Manufacturers want the Food Standards Agency (FSA) to consider introducing graded risk allergy warnings to clear up confusion surrounding catch-all...

Manufacturers want the Food Standards Agency (FSA) to consider introducing graded risk allergy warnings to clear up confusion surrounding catch-all phrases such as "may contain"

They have also called for clearer guidelines on when allergy warnings should be used.

"The issue is not what should be on the label but rather should a statement be on there in the first place?" said Richard Wood, assistant director for food policy at the British Retail Consortium.

Wood is part of a new FSA working group developing guidance to minimise unnecessary labelling by 2006. Part of its remit is to consider graded allergen warnings, such as "produced on a shared line" or "produced in a shared plant", which could help severely allergic consumers make choices based on risk of adventitious contamination.

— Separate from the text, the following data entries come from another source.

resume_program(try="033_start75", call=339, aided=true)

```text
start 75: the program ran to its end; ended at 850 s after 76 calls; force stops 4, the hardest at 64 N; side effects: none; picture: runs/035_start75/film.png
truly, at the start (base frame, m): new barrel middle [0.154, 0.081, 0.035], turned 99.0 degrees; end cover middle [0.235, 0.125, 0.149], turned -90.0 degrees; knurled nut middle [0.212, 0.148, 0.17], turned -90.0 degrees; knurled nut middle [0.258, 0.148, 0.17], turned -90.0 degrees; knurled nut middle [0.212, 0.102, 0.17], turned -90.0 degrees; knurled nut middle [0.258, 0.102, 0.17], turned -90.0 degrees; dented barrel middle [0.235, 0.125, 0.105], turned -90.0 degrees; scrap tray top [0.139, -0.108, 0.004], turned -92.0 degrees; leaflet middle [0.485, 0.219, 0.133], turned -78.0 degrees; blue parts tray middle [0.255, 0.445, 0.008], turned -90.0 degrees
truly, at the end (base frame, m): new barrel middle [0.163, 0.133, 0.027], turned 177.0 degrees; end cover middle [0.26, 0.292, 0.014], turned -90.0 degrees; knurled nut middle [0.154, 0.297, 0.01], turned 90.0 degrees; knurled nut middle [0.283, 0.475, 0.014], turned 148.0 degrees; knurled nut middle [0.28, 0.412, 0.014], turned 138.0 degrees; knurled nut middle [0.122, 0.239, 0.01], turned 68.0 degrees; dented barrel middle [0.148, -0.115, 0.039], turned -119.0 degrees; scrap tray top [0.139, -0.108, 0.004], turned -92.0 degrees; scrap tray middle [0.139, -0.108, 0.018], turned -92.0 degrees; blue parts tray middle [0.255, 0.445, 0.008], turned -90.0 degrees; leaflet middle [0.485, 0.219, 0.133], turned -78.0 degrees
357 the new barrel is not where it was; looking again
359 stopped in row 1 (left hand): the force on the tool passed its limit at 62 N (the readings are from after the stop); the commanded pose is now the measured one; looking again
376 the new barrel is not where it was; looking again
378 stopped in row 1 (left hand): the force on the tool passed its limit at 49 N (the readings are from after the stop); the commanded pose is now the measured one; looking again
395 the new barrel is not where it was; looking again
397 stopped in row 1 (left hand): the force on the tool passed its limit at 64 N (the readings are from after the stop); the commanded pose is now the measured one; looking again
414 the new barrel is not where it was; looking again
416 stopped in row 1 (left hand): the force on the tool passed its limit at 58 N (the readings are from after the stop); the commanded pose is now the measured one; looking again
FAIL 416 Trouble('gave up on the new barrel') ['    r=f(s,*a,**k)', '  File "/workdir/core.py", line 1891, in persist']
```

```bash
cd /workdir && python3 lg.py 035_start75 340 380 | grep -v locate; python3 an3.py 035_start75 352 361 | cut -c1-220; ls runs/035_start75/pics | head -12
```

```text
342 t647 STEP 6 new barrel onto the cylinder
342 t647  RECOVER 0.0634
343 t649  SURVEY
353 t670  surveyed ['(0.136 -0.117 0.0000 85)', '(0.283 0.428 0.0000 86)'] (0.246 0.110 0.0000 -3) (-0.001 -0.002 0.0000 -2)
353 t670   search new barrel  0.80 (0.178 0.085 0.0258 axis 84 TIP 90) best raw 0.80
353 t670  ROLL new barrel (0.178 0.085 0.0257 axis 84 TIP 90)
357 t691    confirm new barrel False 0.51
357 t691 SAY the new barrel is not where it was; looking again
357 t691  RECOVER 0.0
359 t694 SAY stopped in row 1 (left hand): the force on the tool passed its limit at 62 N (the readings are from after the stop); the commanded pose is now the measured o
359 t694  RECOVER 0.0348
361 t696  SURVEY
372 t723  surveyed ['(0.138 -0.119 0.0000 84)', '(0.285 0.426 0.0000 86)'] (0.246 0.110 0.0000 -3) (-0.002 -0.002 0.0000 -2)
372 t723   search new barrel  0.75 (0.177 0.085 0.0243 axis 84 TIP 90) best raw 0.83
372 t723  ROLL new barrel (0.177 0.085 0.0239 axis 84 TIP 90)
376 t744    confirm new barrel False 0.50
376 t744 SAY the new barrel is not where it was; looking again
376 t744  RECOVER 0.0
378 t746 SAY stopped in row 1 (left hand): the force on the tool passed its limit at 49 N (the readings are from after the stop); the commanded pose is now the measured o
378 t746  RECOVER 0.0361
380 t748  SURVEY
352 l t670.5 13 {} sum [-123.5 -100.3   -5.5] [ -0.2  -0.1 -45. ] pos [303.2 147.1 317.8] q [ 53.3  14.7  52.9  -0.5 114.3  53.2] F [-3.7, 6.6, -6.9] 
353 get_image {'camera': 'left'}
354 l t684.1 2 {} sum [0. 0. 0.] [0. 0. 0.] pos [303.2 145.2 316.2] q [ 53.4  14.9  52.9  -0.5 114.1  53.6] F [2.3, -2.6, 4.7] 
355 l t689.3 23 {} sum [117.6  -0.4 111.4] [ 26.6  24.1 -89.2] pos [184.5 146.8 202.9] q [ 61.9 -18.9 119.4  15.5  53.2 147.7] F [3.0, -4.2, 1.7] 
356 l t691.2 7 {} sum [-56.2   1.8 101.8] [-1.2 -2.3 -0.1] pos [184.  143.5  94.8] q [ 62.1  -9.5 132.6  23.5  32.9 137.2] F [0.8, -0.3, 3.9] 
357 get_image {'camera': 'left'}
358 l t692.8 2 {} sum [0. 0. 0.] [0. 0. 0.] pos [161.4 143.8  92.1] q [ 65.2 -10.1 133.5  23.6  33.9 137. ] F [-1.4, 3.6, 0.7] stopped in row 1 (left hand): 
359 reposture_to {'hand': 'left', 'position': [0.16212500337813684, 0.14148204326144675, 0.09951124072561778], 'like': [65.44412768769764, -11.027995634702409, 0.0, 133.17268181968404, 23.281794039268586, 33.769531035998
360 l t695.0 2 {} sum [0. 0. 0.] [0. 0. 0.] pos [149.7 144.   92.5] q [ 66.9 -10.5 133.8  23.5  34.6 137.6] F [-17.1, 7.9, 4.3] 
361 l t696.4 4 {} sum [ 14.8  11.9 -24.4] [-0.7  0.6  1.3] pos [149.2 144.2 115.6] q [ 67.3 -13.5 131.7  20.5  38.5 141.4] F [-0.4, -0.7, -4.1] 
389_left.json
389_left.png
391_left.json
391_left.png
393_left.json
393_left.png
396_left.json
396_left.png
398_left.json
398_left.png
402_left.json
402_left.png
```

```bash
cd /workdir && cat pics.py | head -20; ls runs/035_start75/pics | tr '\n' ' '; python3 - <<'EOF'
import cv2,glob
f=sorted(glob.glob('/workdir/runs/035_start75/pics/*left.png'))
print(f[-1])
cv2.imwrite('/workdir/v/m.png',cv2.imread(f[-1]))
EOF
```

With allergy on the increase, research shows at-risk shoppers overlook 10% of "may contain" labels, while many more shun products they could safely eat.

Next month, the allergy labelling directive will make it compulsory to state in a product's ingredients list any of 13 common allergens used, but it does not cover adventitious contamination.

Hazel Gowland, an allergy sufferer and consultant on the FSA working group, pointed out that a product sharing a line on which there was full wet cleaning may be at less risk of contamination than one made on some shared dry sites. In a bakery, for example, potentially allergic dust particles travel widely.

The group said that it was helping to assess potential field, transport and supply chain contamination risks for manufacturers.

Gowland warned that over-labelling could dilute the impact of allergy warnings. The group hopes to report by January.